Making a difference

Sept. 11-17, 2003
Making a difference
By Blessed Sacrament staff/ SUN contributing writers
Rural ministry spreads joy and fills the needs of many

Richland –– See the face of Christ in each person who walks through the doors. This is the secret to the work done at the Rural and Migrant Ministry of Oswego County, Inc. (RMMOC). “You don’t need great resources to serve those in need. The key is treating people with respect, compassion and caring –– as if they were Christ Himself,” said Sister Louise Macchia, DC.

This philosophy has helped hundreds of individuals over the years who have sought the agency’s free medical care, education and social services. The non-profit RMMOC began in 1999 as a collaborative ministry by Sister Sharon Whellahan, CSJ, Sister Jeanne Karp, OSF and Sister Louise. The latter two sisters remain at RMMOC where they faithfully minister to God’s people; Sister Sharon resigned in June to pursue pastoral ministry. Oswego County, particularly the Northeastern region, is located in the heart of one of the most rural areas of the state. The struggling people in the area are far removed from agencies and organizations that could provide services for them.

Those who come through the doors of RMMOC are ordinary people facing extraordinary problems. The staff pays no attention to ethnicity or economic situations and focuses on nourishing individuals spiritually, emotionally and physically. “Many who live here are products of generations of social, economic and spiritual deprivation and their need is great,” remarked Selena Belser, former development director.

One client, a young mother with two children, was living in a trailer with no electricity because she was two days late paying her bill, recalled Sister Louise. She came to RMMOC weeping and shaking with her kindergarten-aged daughter in tow. When asked to explain what was wrong, she was unable to speak. Her daughter finally spoke up and said, “She is crying because they cut off our electricity.” There are many stories like this and people who need the resources provided by RMMOC, said Sister Louise, a certified social worker. She offers counseling to individuals who want to talk. RMMOC also provides a weekly medical clinic, held on Wednesday evenings, for the uninsured. The clinic serves approximately 35 people per month. Three doctors and Sister Jeanne, a nurse practitioner, perform an array of services ranging from physicals to blood pressure screenings.

It is important to the staff to see everyone who needs medical assistance and give them the proper care. “The clinic closes at eight, but there have been nights when we haven’t left until 10:45,” remarked Aleata Leete, one of the 18 volunteers who generously give of their time and talent. Through its programs, RMMOC works to build a foundation of self-sufficiency among clients and gives them the tools necessary to enhance that foundation. The volunteer medical staff continually educates patients, teaching them to manage chronic conditions like diabetes.

The afterschool program also takes a unique approach, helping both students and parents. RMMOC identified the need for this program because many of the children who live in the area come from homes where the environment is not conducive to successful learning, noted Belser. The program is limited to 10 students, some of whom have learning obstacles and hyperactivity disorders. It offers the standard tutoring, homework assistance and enrichment programs, but a major component of the program is that it is coupled with in-home family counseling where parents and children learn effective means of communication and social skills. “Although we expect the grades and behavior of the children to improve, more important is an increase in self-confidence that comes with competence and the ability to better communicate,” said Belser.
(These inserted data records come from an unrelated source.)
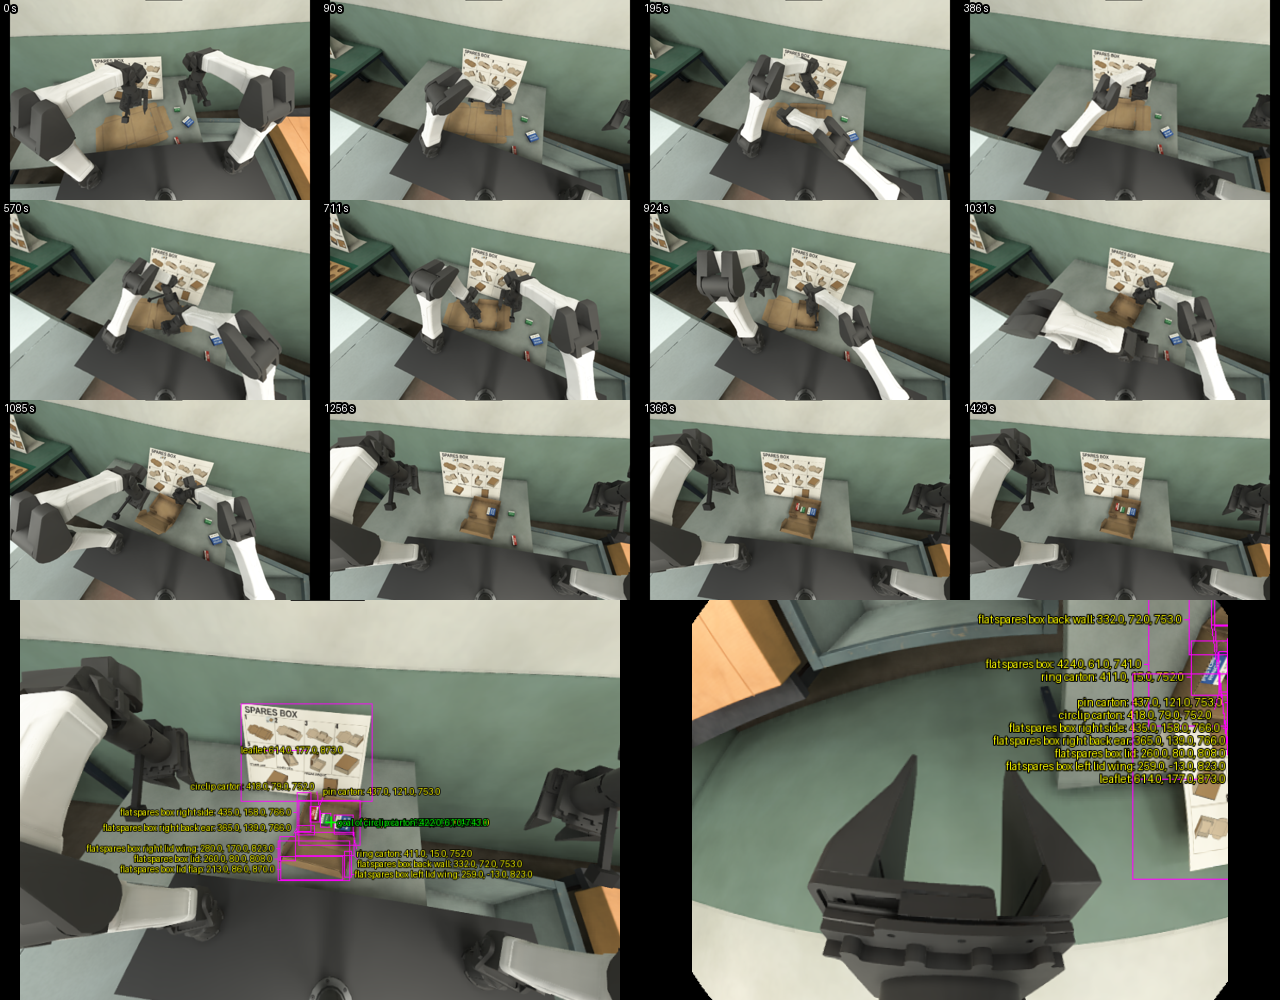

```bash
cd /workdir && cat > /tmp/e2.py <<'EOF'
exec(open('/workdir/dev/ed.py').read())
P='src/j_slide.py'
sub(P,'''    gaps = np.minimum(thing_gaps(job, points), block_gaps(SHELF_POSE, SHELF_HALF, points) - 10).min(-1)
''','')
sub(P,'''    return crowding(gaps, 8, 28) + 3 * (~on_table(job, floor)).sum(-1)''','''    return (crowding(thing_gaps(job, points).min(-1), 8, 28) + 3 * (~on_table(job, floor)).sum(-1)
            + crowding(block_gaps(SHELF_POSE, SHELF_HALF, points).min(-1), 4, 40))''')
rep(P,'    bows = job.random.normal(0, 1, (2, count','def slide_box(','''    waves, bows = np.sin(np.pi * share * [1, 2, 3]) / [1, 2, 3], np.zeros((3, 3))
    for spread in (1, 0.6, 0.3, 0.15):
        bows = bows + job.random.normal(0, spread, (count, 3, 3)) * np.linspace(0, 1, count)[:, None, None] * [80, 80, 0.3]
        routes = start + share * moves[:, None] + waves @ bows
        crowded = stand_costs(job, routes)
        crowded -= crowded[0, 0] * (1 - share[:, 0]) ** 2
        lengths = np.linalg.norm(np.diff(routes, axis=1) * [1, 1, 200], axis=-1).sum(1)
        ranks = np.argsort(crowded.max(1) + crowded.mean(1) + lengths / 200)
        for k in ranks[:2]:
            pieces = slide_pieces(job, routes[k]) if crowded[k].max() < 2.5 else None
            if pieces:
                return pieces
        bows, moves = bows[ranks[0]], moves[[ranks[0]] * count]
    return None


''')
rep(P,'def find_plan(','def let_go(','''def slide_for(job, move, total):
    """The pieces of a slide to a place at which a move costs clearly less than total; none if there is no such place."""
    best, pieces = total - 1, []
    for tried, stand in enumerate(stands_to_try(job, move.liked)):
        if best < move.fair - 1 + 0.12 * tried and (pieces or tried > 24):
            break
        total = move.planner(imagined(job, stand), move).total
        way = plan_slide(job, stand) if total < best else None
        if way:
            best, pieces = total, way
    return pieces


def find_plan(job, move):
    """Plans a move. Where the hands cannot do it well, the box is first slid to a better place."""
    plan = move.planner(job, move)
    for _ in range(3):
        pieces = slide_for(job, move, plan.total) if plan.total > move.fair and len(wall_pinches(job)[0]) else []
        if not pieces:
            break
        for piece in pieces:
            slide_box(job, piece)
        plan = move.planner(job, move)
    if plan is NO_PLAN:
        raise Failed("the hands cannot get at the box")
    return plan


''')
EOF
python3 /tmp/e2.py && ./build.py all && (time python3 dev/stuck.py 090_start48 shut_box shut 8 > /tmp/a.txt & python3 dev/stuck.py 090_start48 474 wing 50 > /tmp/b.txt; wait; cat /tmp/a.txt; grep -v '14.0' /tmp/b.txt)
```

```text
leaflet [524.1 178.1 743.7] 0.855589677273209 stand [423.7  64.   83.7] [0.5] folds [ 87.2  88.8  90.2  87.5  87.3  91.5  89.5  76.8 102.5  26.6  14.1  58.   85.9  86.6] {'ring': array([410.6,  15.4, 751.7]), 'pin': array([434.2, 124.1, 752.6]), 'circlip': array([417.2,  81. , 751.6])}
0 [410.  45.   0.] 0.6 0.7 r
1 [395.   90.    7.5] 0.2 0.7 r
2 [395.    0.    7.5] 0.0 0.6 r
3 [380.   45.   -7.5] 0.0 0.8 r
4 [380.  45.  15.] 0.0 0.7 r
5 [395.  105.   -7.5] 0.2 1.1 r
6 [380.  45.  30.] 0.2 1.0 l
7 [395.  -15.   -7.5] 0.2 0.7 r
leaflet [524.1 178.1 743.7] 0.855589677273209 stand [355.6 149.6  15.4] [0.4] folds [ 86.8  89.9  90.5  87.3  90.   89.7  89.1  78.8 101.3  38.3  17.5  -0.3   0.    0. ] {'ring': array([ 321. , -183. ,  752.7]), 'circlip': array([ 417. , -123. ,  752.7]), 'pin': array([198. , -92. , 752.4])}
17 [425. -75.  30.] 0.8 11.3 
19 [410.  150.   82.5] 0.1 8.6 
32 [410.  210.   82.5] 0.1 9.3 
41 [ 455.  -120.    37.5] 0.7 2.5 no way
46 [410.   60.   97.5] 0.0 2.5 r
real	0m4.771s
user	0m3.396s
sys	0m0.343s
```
Family Camp Weekend, held from Aug. 21-24 at Camp Hollis on Lake Ontario, Oswego, offered an opportunity for families to strengthen their bonds. RMMOC has hosted the camp for the past three summers in conjunction with the Oswego County Youth Bureau. Throughout the weekend, campers enjoyed a round of planned activities including swimming, arts and crafts and nature walks. “This is the first time in my life that I’ve felt like I’ve fit in, and no one had a problem with what I could and couldn’t do,” said one father who attended Family Camp. “This is the first time in my life I’ve felt truly accepted.” Sister Louise delighted in observing the fun had by campers, the positive interaction among family members and the friendships that developed. “Many of the things campers learn and the good feelings that come about carry over to life at home,” said Sister Louise. “The people do not have much, but they are so close to one another,” added Leete. “There is so much love in the families.” In the four years RMMOC has been part of the community, it has begun to make a dent in filling the void that exists for the less fortunate. “This is what we try to do,” said Sister Louise. “We are giving people hope for a healthy, happy life.”